Pro-Pain Pro Wrestling
- Acronym: 3PW
- Founded: February 15, 2002
- Defunct: June 18, 2005
- Style: Hardcore wrestling
- Headquarters: Philadelphia, Pennsylvania
- Founder(s): The Blue Meanie Jasmin St. Claire
- Owner(s): The Blue Meanie Jasmin St. Claire
- Predecessor: Extreme Championship Wrestling
- Website: 3PWrestling.com

= Pro-Pain Pro Wrestling =

Professional wrestling promotion based in Pennsylvania, US

Pro-Pain Pro Wrestling, or 3PW, was a hardcore professional wrestling promotion based in Philadelphia, Pennsylvania. Considered an attempt at reviving Extreme Championship Wrestling (ECW), it ran many shows from the former ECW Arena.

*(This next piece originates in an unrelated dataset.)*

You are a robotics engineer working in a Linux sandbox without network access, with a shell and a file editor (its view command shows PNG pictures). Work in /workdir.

The promotion was founded in 2002 by ECW alumni Jasmin St. Claire and Brian "The Blue Meanie" Heffron, later being joined by ECW founder Tod Gordon. Many former ECW veterans, such as Raven, The Sandman, Al Snow and Sabu, made up the roster of the promotion. The promotion closed in 2005 after encountering financial difficulties.

==History==
The promotion was founded by Jasmin St. Claire and Brian "The Blue Meanie" Heffron and they were later joined by former Extreme Championship Wrestling promoter Tod Gordon. In the beginning, 3PW brought in wrestling greats like Dusty Rhodes, Terry Funk, Abdullah The Butcher and Bam Bam Bigelow to add to the roster. The first 3PW shows ran at the ECW Arena, but when XPW Owner Rob Black signed an exclusive lease to the arena, 3PW moved to The Electric Factory.

In 2004, 3PW had a show featuring a Blue World Order reunion with Blue Meanie and Stevie Richards. The next month, 3PW hosted an NWA Florida X Division Championship match between Roderick Strong and Mikey Batts.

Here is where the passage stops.